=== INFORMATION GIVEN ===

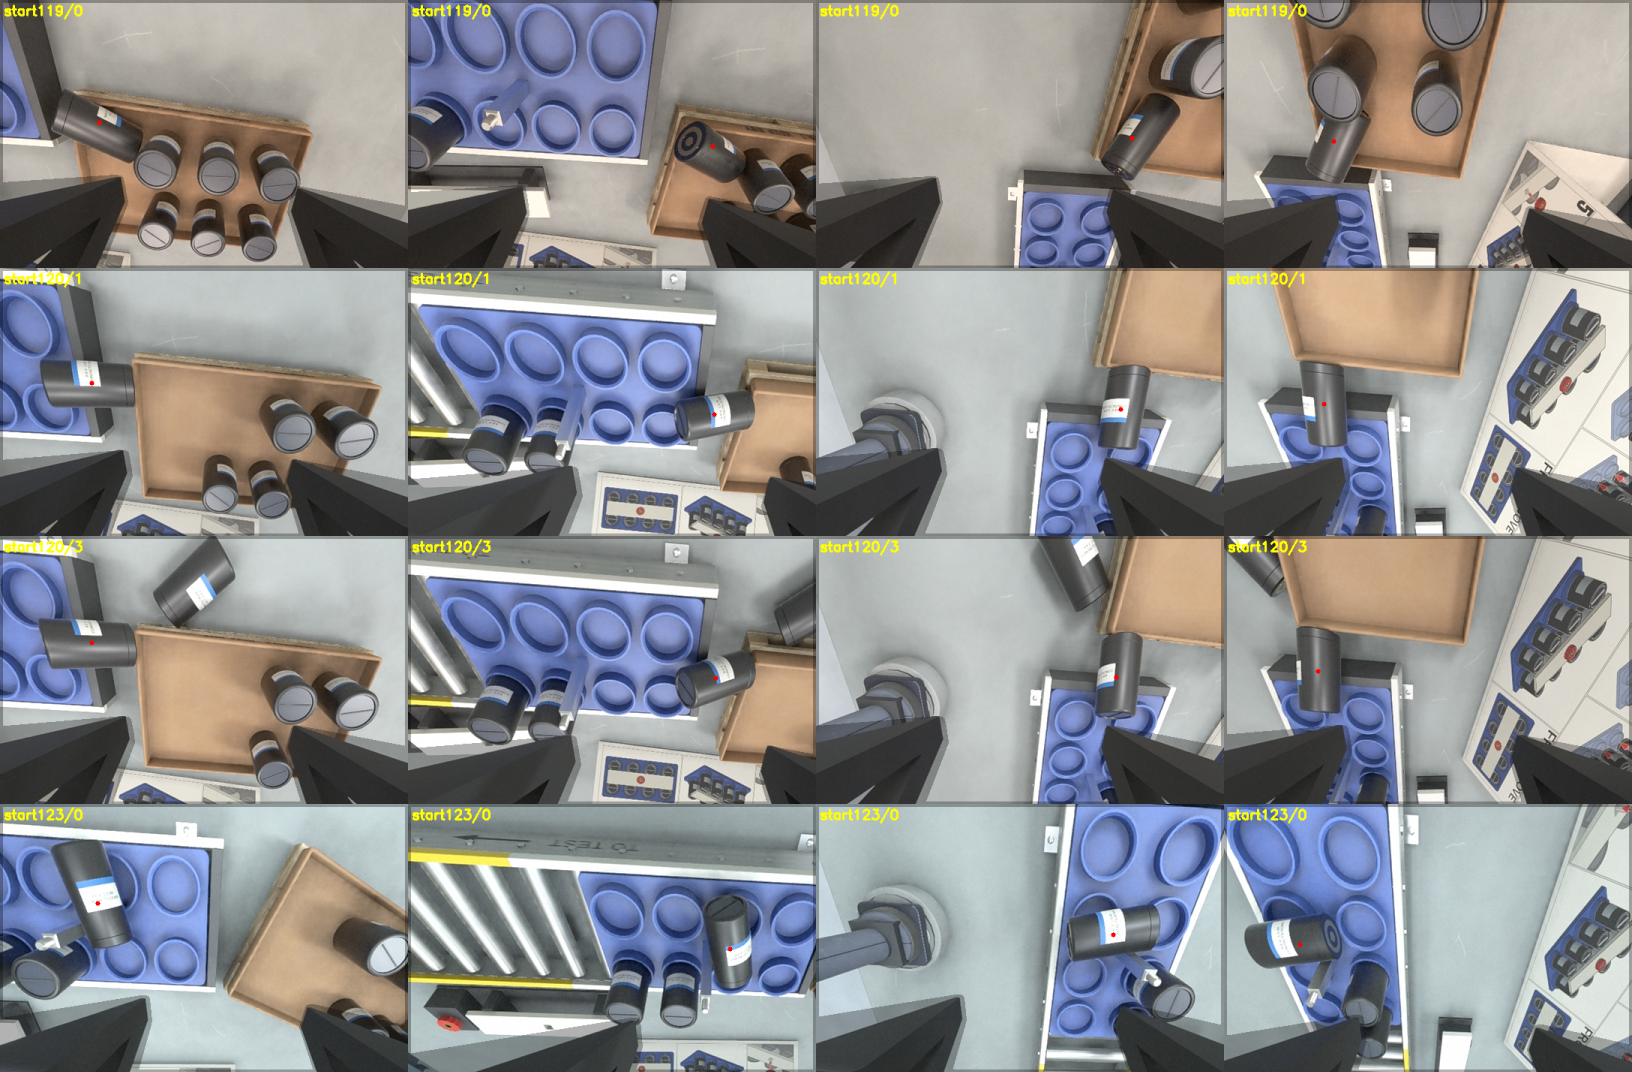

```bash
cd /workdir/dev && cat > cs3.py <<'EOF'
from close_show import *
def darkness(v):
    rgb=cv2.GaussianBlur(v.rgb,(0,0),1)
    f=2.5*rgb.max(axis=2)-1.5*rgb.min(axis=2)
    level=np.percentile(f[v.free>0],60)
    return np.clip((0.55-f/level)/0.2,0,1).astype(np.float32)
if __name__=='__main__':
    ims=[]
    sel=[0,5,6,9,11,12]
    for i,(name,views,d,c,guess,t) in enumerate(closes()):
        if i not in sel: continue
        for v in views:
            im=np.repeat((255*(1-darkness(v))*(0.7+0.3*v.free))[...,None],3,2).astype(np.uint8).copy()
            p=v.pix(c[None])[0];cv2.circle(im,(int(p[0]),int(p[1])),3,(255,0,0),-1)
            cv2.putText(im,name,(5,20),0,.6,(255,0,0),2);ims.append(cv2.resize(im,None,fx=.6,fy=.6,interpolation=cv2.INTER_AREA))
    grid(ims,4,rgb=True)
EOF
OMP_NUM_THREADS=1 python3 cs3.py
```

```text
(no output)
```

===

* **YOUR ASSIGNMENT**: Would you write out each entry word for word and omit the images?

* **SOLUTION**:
```bash
cd /workdir/dev && cat > cs3.py <<'EOF'
from close_show import *
def darkness(v):
    rgb=cv2.GaussianBlur(v.rgb,(0,0),1)
    f=2.5*rgb.max(axis=2)-1.5*rgb.min(axis=2)
    level=np.percentile(f[v.free>0],60)
    return np.clip((0.55-f/level)/0.2,0,1).astype(np.float32)
if __name__=='__main__':
    ims=[]
    sel=[0,5,6,9,11,12]
    for i,(name,views,d,c,guess,t) in enumerate(closes()):
        if i not in sel: continue
        for v in views:
            im=np.repeat((255*(1-darkness(v))*(0.7+0.3*v.free))[...,None],3,2).astype(np.uint8).copy()
            p=v.pix(c[None])[0];cv2.circle(im,(int(p[0]),int(p[1])),3,(255,0,0),-1)
            cv2.putText(im,name,(5,20),0,.6,(255,0,0),2);ims.append(cv2.resize(im,None,fx=.6,fy=.6,interpolation=cv2.INTER_AREA))
    grid(ims,4,rgb=True)
EOF
OMP_NUM_THREADS=1 python3 cs3.py
```

```text
(no output)
```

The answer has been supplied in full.